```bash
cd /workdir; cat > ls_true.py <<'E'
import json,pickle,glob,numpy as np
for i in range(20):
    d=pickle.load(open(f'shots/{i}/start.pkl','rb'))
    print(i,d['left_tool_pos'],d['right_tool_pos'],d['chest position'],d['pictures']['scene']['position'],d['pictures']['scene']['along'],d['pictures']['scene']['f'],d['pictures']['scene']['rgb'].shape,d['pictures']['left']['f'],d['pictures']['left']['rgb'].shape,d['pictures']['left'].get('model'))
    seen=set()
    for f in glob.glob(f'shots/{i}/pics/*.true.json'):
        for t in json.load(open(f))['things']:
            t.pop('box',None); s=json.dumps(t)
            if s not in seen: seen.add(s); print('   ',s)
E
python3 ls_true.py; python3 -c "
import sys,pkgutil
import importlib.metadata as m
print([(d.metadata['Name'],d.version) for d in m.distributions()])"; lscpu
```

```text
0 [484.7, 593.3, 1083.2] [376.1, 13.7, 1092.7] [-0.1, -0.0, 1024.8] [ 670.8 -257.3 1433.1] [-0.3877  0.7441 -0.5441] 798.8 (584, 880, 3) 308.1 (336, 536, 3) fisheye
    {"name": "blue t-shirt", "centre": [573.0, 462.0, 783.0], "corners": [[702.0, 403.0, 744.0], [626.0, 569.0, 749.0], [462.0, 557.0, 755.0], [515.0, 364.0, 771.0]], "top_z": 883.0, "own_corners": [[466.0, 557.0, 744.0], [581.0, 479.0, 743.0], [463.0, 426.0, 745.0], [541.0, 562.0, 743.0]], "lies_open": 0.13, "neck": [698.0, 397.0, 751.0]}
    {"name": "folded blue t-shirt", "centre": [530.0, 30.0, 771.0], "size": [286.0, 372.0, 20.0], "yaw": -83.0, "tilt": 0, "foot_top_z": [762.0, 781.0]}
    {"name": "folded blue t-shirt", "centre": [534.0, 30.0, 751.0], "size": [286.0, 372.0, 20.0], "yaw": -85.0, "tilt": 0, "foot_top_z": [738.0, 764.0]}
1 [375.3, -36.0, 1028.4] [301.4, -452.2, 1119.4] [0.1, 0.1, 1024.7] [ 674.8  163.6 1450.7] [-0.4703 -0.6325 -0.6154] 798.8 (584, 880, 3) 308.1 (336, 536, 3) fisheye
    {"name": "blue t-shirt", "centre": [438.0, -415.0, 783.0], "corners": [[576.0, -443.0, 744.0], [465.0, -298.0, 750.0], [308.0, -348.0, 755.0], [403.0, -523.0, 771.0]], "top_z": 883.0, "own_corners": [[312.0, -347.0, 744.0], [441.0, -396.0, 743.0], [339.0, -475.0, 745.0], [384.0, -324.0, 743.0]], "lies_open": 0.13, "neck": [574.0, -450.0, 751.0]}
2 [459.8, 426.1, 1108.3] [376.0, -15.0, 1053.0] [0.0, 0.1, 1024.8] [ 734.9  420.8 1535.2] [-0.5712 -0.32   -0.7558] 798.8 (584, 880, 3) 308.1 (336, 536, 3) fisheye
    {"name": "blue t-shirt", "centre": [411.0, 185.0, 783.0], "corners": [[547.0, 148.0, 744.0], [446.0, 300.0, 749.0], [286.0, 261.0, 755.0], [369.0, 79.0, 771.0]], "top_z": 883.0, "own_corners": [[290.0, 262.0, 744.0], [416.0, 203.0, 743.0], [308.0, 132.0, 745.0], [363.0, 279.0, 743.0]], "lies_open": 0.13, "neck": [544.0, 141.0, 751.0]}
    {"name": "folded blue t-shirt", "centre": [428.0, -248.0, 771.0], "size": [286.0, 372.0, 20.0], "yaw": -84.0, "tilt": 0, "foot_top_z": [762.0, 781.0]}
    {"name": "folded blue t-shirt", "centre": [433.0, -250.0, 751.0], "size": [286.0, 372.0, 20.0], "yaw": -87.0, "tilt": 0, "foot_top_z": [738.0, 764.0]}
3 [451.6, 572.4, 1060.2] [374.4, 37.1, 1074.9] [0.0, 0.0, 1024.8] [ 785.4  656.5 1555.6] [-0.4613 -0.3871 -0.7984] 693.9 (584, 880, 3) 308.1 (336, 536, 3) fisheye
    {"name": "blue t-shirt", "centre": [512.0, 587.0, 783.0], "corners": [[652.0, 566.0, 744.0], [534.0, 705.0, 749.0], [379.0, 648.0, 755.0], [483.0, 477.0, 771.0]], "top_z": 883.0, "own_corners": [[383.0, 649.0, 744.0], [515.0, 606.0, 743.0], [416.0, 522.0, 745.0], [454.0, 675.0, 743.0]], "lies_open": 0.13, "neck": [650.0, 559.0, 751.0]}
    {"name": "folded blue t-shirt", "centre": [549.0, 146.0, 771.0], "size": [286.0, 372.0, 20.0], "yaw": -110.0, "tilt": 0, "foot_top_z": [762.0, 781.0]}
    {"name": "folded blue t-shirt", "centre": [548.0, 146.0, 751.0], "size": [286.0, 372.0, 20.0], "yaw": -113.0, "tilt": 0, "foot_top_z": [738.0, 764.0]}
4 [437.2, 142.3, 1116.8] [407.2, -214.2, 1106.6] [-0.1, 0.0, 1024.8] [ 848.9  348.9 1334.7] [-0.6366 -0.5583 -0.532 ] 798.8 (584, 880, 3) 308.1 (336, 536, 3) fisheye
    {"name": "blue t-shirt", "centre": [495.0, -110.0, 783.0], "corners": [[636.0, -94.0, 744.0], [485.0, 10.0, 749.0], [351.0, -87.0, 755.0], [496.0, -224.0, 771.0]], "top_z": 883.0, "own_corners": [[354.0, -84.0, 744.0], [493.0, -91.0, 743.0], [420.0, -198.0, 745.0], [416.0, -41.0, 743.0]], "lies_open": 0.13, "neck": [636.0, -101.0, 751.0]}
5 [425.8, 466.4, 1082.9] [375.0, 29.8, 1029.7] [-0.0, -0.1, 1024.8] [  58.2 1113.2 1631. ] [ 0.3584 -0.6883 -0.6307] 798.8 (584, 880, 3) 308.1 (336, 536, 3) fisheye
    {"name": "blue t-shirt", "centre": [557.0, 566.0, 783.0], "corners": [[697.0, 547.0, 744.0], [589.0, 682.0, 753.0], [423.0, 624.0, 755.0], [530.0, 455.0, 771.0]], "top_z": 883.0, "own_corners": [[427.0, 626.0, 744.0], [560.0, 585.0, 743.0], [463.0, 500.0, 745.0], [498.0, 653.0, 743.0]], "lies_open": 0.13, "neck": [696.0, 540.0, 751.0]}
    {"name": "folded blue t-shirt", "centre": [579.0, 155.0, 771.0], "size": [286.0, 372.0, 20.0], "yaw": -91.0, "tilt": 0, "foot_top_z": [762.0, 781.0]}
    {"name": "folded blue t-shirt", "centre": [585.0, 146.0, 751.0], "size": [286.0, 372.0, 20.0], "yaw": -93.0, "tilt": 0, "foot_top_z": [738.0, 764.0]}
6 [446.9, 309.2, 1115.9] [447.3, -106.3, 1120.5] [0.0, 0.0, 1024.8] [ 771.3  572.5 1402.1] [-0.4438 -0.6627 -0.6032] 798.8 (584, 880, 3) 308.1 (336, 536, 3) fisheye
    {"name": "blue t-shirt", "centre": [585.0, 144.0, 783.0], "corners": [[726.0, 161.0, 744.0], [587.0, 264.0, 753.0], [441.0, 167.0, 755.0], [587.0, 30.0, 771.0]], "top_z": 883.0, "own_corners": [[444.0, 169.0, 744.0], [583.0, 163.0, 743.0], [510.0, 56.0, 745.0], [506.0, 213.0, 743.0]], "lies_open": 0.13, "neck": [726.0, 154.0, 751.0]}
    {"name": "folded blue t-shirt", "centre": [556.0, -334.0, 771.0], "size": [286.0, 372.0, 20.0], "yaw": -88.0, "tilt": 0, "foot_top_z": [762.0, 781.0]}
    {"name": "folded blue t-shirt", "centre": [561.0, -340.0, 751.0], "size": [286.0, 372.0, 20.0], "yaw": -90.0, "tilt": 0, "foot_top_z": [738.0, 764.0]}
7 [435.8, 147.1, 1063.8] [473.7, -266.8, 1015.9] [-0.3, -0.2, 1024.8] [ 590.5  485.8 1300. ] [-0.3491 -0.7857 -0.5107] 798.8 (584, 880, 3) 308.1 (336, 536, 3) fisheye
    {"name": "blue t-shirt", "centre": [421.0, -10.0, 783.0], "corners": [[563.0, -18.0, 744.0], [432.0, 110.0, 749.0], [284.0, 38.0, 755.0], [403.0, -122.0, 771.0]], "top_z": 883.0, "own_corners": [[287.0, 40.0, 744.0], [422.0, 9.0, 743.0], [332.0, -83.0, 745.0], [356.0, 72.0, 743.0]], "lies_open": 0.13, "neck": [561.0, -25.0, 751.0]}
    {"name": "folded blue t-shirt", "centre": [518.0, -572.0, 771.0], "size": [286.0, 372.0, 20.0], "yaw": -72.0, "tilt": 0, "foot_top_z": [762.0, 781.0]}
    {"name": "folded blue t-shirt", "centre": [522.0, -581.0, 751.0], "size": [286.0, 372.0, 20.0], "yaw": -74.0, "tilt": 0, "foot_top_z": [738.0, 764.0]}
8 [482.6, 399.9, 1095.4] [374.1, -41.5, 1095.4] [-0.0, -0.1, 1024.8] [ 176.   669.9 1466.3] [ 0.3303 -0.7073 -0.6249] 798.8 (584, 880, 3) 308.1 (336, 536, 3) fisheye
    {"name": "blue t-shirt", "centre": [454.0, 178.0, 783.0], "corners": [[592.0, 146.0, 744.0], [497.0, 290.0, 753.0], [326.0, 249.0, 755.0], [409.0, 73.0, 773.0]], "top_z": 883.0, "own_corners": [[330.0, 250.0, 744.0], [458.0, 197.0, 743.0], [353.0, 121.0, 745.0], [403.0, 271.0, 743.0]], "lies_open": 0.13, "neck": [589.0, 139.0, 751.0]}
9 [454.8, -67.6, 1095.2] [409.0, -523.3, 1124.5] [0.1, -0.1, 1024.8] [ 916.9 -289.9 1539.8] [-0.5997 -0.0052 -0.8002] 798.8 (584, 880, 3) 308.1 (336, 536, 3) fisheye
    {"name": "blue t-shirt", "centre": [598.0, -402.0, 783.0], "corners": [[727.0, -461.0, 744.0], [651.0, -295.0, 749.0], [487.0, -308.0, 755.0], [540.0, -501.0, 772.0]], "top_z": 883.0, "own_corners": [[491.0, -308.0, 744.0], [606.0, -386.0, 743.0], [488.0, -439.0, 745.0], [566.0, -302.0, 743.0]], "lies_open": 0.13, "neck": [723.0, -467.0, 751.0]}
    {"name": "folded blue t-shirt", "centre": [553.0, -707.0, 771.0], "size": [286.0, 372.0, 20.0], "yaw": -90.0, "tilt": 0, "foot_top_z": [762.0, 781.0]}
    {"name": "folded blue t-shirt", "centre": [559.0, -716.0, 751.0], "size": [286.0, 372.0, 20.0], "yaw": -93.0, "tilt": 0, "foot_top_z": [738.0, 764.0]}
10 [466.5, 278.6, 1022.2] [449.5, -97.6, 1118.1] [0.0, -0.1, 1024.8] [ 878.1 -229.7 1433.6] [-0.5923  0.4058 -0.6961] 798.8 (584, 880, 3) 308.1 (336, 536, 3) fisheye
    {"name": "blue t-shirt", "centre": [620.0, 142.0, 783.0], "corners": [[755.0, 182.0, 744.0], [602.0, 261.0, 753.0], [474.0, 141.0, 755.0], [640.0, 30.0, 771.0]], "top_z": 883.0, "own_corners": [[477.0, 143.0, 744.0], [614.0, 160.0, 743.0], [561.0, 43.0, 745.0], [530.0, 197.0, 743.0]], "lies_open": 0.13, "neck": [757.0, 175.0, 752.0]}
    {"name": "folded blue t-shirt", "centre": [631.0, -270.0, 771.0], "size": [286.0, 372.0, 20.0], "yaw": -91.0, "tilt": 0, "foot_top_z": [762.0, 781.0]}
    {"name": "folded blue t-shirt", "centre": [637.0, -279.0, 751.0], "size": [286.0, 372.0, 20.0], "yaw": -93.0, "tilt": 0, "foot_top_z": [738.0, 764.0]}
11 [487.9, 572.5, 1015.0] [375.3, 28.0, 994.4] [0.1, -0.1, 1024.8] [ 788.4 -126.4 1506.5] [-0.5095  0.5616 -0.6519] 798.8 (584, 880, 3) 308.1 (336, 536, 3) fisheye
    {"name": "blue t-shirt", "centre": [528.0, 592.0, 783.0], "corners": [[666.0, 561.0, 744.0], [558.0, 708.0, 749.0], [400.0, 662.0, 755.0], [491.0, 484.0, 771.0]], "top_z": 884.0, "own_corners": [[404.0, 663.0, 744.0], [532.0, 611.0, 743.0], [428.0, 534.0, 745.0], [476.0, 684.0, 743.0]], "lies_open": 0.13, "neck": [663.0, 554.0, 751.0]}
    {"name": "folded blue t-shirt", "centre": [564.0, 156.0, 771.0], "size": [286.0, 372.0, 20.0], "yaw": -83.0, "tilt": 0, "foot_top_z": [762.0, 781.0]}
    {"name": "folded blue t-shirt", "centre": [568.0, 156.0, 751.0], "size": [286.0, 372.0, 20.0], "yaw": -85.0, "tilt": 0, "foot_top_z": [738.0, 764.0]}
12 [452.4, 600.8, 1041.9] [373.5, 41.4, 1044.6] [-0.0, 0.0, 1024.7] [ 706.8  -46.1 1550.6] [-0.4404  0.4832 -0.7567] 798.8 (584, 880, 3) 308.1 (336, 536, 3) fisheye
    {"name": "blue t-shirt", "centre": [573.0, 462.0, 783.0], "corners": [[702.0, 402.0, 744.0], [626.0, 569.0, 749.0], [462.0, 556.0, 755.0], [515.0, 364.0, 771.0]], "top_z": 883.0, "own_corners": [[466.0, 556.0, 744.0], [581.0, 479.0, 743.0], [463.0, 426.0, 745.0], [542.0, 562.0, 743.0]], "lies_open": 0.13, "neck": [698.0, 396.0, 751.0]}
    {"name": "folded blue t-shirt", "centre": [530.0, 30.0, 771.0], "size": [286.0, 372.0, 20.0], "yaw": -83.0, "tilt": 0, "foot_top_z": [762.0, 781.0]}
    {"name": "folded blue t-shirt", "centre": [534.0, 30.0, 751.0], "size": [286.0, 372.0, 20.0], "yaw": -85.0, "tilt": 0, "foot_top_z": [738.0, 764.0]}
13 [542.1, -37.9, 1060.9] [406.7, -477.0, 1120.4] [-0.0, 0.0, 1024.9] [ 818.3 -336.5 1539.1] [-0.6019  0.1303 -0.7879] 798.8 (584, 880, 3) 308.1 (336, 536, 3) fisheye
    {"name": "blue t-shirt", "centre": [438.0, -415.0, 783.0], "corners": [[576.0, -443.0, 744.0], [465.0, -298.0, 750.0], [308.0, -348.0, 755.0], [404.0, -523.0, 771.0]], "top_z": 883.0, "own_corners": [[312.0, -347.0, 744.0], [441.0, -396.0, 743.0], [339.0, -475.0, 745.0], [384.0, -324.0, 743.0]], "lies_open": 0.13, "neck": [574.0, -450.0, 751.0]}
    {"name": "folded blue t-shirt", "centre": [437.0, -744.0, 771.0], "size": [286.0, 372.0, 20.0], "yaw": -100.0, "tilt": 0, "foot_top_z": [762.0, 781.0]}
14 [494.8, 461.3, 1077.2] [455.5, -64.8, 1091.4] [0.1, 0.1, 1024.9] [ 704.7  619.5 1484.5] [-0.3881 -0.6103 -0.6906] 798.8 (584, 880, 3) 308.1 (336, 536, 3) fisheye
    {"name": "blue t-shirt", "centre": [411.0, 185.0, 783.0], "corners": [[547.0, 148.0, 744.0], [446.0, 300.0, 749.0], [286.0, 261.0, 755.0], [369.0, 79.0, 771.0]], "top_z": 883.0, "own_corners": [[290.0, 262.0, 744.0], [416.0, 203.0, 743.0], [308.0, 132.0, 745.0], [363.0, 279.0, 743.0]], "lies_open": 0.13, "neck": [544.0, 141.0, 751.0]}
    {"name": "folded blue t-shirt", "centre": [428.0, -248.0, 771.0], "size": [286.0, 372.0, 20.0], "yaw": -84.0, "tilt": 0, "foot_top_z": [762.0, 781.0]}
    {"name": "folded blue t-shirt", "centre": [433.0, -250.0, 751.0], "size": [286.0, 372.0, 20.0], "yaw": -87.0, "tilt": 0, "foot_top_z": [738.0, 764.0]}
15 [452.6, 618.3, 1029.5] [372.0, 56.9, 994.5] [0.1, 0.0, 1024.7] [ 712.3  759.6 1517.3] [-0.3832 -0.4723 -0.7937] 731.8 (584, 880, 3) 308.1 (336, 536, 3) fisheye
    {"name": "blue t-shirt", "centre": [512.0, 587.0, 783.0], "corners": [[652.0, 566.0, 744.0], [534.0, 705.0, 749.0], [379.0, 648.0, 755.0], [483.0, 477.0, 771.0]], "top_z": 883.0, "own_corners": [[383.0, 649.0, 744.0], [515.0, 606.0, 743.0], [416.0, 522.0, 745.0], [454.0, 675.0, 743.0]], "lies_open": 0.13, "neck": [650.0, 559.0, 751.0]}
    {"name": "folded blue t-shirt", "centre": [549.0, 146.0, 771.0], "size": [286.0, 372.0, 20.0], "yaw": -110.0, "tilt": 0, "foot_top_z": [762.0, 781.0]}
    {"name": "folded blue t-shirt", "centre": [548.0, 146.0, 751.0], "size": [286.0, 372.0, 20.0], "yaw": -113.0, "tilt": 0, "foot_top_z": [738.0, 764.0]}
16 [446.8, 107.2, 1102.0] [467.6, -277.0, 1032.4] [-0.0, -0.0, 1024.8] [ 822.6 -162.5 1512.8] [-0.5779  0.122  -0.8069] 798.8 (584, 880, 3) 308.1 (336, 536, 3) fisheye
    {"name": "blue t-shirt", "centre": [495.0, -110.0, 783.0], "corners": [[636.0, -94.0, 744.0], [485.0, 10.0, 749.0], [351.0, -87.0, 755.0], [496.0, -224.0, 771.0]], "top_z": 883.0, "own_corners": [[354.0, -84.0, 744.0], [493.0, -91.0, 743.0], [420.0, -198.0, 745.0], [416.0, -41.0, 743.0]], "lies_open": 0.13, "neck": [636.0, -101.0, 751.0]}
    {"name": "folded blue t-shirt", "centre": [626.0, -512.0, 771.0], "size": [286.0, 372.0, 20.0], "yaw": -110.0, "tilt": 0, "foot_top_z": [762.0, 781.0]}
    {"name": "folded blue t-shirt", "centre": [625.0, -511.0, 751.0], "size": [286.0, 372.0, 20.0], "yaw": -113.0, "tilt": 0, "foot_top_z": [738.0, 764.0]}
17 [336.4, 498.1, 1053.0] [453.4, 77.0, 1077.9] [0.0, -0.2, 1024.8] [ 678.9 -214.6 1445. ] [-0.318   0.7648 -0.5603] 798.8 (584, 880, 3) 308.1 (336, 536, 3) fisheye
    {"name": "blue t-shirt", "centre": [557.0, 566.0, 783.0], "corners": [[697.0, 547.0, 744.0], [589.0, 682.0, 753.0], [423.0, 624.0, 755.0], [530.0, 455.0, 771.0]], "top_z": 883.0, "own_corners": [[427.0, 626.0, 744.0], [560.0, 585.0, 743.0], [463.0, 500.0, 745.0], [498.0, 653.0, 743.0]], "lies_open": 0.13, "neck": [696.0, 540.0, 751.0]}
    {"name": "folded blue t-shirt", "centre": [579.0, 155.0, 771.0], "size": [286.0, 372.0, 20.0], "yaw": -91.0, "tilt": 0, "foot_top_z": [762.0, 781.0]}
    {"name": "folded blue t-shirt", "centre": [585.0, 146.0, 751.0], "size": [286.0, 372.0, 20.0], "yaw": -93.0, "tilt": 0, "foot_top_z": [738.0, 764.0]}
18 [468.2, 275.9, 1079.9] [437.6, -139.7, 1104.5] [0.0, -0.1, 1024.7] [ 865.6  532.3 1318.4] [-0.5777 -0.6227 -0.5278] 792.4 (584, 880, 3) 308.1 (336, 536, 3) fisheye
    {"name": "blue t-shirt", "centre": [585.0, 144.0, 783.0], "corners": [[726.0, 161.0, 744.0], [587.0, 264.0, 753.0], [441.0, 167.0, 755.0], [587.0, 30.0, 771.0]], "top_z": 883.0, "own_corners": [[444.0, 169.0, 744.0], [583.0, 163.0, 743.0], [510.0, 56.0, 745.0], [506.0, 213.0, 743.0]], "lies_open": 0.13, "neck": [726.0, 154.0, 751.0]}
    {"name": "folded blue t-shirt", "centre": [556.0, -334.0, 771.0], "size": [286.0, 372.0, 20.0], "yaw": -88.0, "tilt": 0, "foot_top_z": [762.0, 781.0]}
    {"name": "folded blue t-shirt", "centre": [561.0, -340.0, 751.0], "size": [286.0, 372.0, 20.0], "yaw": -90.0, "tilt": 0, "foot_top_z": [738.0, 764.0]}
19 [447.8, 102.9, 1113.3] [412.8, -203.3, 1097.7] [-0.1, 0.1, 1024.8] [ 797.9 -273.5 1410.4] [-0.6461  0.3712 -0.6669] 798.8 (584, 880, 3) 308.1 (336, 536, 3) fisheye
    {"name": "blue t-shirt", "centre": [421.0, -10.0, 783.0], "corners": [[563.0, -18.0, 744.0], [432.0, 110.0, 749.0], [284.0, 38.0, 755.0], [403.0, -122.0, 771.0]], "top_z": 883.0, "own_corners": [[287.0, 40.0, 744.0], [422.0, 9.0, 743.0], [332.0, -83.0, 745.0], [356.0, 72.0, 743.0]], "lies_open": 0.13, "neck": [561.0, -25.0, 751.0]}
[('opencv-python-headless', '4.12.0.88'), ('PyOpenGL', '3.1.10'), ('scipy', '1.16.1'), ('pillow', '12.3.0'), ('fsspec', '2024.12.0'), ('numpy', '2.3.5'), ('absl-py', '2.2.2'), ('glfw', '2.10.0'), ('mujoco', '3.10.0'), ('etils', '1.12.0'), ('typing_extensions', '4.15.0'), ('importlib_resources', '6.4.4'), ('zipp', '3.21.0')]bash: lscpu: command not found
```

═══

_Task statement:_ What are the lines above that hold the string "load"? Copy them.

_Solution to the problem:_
    d=pickle.load(open(f'shots/{i}/start.pkl','rb'))
        for t in json.load(open(f))['things']:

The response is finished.